It's Not About Global Warming This Time, But It Is Another Case Of Scientific Non-Consensus
There's competing and compelling evidence that healthy older people do not need to take supplemental melatonin after all
An earlier post provided a couple of research study graphs indicating nighttime peak values of plasma melatonin in people on the far side of 30 or 40 dropped well below the high values characteristic of younger people, suggesting melatonin supplementation might be a healthy tactic to follow in a person’s older years. A slightly later study by Zeitzer et al. (1999) challenges these data in the cases of older people in good health, however:
Our results do not support the contention that nocturnal plasma melatonin concentrations decrease with healthy aging. Rather, the endogenous circadian melatonin rhythm in most healthy, drug-free older people has an amplitude comparable to that of young adults. There may be a small group of older adults who have significantly lower melatonin amplitude, as has been observed in one previous study. Our findings challenge the conventional belief that plasma melatonin concentrations decline systematically with advancing age because of an increase in pineal calcification or other biochemical change. This decline has been thought to act as an “aging clock”, a hypothesis that our data do not support.
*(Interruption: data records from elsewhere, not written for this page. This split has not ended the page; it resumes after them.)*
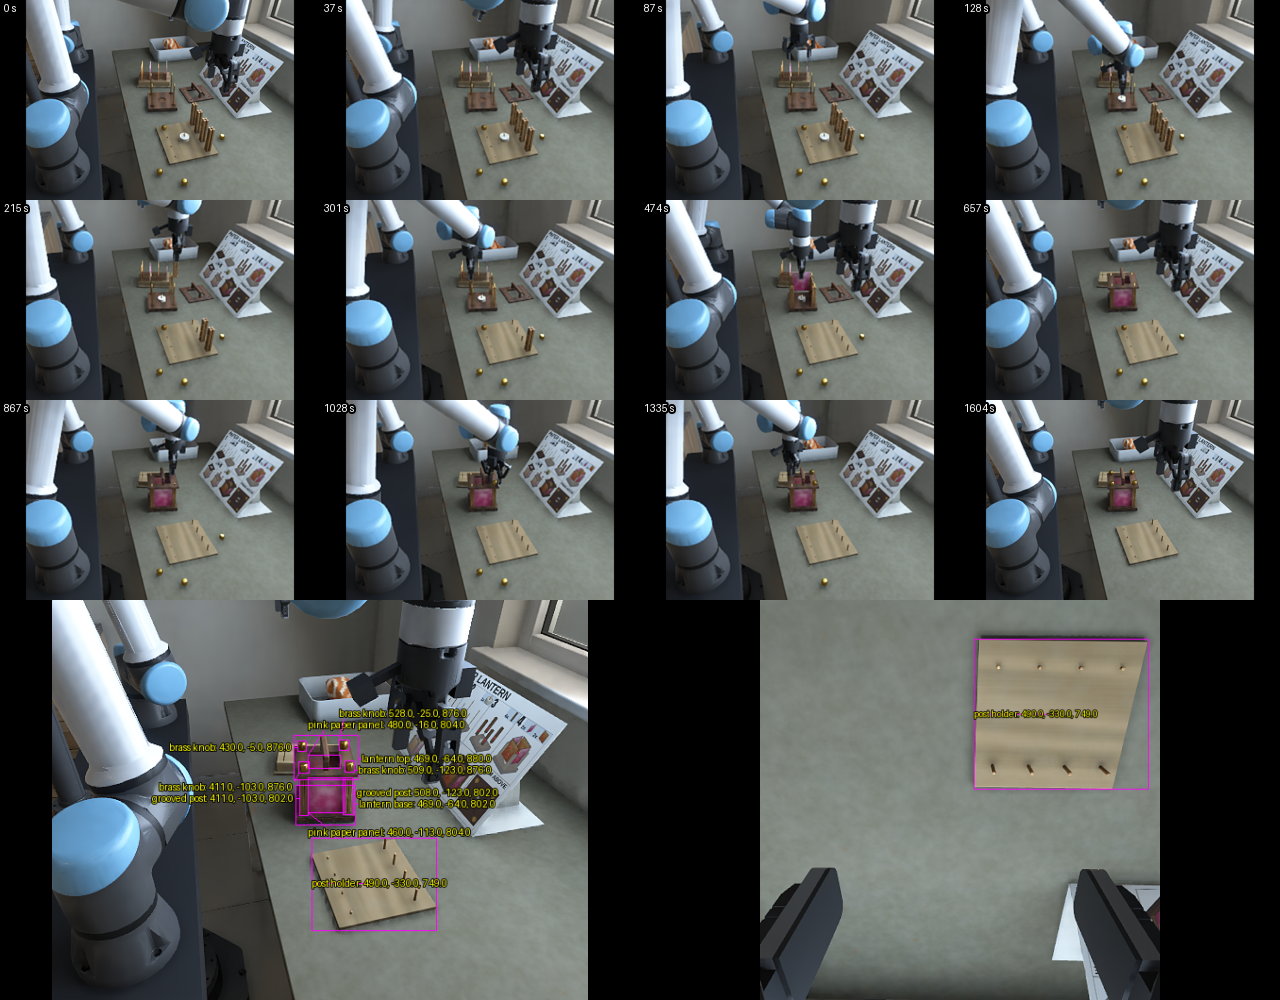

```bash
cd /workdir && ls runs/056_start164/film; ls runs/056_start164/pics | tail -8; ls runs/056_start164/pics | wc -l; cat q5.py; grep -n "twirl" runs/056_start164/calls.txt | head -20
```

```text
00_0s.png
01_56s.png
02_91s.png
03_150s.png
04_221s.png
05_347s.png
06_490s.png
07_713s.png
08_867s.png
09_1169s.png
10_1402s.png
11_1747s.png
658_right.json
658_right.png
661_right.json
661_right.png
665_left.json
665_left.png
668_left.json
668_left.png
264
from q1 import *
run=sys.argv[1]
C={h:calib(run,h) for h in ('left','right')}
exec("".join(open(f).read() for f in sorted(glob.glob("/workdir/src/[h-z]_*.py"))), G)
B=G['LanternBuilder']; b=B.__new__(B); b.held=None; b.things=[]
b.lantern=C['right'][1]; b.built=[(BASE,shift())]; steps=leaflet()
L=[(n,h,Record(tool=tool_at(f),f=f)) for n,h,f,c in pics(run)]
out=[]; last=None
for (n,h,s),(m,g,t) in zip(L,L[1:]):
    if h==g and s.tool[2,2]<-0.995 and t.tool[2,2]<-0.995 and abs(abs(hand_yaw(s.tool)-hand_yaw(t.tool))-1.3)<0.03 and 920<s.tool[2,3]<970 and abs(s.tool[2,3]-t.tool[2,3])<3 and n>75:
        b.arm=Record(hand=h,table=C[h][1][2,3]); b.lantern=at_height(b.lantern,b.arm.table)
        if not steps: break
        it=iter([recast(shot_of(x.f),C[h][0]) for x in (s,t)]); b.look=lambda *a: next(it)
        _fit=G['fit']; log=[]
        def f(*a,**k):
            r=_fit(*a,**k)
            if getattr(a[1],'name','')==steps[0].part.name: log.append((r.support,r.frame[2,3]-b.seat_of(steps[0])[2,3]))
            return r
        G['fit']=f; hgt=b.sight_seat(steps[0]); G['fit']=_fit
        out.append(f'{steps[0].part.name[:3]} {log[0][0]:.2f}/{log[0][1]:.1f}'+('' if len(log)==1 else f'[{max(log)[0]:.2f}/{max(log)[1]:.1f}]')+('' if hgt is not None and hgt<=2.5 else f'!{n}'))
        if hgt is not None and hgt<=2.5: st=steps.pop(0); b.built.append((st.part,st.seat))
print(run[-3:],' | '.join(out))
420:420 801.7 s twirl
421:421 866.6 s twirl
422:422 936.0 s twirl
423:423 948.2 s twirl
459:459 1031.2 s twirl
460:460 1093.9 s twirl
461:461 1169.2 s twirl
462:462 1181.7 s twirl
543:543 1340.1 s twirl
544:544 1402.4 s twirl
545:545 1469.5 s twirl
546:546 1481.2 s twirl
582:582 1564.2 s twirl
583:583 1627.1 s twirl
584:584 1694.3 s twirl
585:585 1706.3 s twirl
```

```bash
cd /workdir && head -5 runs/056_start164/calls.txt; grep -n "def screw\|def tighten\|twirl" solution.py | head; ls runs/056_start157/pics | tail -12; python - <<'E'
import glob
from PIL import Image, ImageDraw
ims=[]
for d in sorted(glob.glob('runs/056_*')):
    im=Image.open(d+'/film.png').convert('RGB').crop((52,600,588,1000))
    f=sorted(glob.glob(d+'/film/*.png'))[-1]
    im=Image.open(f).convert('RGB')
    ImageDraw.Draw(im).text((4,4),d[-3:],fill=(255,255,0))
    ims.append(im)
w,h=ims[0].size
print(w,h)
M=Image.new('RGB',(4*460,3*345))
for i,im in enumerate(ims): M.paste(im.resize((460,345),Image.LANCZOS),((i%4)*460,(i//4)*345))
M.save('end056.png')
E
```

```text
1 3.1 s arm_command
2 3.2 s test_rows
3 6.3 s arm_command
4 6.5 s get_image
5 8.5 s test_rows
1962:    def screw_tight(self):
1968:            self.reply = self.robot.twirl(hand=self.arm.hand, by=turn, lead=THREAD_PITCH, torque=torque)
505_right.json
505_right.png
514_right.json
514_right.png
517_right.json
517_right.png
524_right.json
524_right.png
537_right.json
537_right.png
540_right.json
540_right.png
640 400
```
These results do not support the hypothesis that reduction of plasma melatonin concentration is a general characteristic of healthy aging. Should melatonin replacement therapy or melatonin supplementation prove to be clinically useful, we recommend that an assessment of endogenous melatonin be carried out before such treatment is used in older patients.
The competing graph data:
Some formal academic crossing of swords followed the above sally:
https://www.amjmed.com/article/S0002-9343(00)00515-5/fulltext#relatedArticles, then
https://www.amjmed.com/article/S0002-9343(00)00518-0/fulltext
It seems to me that the Zeitzer et al. (1999) won the contest on points, and that the second paragraph of the quote from the paper provided here remains good advice.